On 09/05/2012 01:36 PM, Jan Kiszka wrote:
>> 
>> My current preference is MemoryRegionOps::ref(MemoryRegion *mr) (and a
>> corresponding unref), which has the following requirements:
>> 
>> - if the refcount is nonzero, MemoryRegion::opaque is safe to use
>> - if the refcount is nonzero, the MemoryRegion itself is stable.
> 
> The second point means that the memory subsystem will cache the region
> state and apply changes only after leaving a handler that performed them?

No.  I/O callbacks may be called after a region has been disabled.

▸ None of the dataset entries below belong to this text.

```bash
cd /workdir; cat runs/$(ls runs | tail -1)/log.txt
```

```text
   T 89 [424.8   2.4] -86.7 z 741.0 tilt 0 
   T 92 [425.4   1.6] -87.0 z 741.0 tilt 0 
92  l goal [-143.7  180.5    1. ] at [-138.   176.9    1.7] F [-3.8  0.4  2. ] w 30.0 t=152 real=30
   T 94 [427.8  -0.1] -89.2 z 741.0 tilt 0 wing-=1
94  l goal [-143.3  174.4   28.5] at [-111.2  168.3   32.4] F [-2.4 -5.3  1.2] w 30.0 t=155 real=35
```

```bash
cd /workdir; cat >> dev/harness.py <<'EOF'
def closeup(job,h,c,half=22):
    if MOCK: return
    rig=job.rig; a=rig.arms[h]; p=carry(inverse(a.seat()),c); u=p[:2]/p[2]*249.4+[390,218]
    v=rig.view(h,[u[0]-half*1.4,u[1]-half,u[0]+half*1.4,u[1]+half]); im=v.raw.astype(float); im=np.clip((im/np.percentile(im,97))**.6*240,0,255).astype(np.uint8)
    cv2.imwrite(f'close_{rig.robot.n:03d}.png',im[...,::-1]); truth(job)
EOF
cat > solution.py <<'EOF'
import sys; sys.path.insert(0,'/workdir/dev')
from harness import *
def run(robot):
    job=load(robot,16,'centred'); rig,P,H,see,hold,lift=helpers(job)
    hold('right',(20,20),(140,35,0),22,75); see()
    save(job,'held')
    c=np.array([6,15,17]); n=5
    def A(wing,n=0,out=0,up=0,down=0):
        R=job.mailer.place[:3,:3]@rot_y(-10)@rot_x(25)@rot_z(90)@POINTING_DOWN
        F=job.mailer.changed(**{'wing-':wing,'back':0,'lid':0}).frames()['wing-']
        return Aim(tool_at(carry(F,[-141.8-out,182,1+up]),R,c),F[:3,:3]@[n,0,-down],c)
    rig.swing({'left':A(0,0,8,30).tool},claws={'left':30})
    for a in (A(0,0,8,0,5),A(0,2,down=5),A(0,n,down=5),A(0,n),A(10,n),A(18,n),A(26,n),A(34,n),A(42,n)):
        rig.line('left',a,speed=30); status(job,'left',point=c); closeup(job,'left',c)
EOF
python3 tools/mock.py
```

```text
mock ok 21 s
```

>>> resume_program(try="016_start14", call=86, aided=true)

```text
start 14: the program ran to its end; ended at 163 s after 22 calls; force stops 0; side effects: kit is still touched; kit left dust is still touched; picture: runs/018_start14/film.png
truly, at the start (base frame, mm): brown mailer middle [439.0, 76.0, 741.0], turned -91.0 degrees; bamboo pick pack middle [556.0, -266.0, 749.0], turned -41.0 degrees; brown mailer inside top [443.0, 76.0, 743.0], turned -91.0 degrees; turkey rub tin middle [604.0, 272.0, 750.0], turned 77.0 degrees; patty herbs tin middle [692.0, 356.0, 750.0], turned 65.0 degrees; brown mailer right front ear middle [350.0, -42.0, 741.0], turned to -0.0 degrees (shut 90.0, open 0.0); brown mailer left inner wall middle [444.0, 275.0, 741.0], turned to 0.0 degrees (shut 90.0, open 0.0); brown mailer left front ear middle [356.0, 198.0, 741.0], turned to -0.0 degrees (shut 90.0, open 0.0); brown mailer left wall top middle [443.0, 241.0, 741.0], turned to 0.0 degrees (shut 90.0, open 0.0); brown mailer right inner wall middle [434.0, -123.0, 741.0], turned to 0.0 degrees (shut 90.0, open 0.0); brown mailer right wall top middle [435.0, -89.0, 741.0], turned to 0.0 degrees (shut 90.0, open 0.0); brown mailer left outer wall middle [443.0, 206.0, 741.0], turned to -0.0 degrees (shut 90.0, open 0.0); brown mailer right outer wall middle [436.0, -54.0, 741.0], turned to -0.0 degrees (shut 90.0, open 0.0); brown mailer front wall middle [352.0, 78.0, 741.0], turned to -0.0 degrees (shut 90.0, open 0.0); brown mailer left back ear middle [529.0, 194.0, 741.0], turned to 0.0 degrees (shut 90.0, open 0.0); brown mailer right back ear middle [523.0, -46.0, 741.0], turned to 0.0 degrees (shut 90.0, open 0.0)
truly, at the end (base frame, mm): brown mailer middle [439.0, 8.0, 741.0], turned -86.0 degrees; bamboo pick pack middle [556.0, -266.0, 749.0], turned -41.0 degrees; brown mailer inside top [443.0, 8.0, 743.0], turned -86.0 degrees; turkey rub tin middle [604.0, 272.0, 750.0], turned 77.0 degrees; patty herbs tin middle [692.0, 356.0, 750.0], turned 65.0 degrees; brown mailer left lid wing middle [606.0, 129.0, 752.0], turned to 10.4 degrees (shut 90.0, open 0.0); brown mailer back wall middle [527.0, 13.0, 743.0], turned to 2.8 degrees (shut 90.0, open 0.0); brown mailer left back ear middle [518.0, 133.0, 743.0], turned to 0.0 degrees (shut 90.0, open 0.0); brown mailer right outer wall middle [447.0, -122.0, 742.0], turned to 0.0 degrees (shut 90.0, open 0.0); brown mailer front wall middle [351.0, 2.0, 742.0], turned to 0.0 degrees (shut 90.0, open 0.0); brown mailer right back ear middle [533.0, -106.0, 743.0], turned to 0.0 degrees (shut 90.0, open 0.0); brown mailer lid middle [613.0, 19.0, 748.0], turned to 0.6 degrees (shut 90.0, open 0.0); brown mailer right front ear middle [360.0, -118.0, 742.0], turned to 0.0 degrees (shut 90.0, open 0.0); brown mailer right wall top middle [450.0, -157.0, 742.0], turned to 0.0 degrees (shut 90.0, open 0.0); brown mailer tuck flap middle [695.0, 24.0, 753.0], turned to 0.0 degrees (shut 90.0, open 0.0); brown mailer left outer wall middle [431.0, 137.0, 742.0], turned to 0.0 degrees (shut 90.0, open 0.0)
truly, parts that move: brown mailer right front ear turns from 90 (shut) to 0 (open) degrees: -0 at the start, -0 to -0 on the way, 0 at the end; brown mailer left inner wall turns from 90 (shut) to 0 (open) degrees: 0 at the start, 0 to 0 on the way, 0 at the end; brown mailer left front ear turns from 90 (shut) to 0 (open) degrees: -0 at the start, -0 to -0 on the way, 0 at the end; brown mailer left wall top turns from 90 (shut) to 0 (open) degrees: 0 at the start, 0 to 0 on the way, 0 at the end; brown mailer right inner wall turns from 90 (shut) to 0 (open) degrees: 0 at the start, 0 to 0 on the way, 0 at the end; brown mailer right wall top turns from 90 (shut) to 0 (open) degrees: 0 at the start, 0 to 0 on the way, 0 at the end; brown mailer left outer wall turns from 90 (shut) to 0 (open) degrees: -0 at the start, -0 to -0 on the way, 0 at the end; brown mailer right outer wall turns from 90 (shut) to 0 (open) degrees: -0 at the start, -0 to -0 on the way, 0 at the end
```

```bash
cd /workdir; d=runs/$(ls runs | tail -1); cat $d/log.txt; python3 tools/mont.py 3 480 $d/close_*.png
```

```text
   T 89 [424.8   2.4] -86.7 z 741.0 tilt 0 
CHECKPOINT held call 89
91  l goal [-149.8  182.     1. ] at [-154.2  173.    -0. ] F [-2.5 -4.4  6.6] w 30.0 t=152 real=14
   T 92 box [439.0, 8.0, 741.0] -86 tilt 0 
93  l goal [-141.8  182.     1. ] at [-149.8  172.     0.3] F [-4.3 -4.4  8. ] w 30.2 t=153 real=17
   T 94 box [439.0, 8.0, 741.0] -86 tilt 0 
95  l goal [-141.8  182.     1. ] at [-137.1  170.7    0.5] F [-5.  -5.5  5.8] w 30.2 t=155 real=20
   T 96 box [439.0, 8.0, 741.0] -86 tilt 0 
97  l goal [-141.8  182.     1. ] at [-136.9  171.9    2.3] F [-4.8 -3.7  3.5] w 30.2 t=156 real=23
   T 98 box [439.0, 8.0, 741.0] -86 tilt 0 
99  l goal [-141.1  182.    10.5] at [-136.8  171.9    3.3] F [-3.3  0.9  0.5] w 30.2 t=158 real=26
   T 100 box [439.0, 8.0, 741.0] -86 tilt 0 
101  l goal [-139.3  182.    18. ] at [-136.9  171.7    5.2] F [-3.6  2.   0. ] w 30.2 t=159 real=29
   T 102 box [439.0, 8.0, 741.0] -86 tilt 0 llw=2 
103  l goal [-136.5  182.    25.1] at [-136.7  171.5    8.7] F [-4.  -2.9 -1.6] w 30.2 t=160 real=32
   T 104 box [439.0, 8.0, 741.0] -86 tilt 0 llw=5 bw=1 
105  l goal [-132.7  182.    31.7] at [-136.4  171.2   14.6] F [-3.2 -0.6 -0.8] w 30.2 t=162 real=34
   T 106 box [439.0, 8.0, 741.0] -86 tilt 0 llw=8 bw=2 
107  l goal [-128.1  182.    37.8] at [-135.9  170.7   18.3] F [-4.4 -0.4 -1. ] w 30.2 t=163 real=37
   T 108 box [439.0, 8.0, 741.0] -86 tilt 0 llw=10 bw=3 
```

I guess we can restrict this to converted regions, so we don't introduce
regressions.

>> As outlined above, I now prefer MemoryRegionOps::ref/unref.
>> 
>> Advantages compared to MemoryRegionOps::object():
>>  - decoupled from the QOM framework
>> 
>> Disadvantages:
>>  - more boilerplate code in converted devices
>> 
>> Since we are likely to convert few devices to lockless dispatch, I
>> believe the tradeoff is justified.  But let's hear Jan and the others.
> 
> I still need to dig into related posts of the past days, lost track, but
> the above sounds much better.
> 
> Besides the question of what to protect and how, one important thing
> IMHO is that we are able to switch locking behaviour on a per region
> basis. And that should also be feasible this way.

It was also possible with MemoryRegionOps::object() - no one said all
regions for a device have to refer to the same object (and there is a
difference between locking and reference counting, each callback could
take a different lock).  But it is more natural with MemoryRegionOps::ref().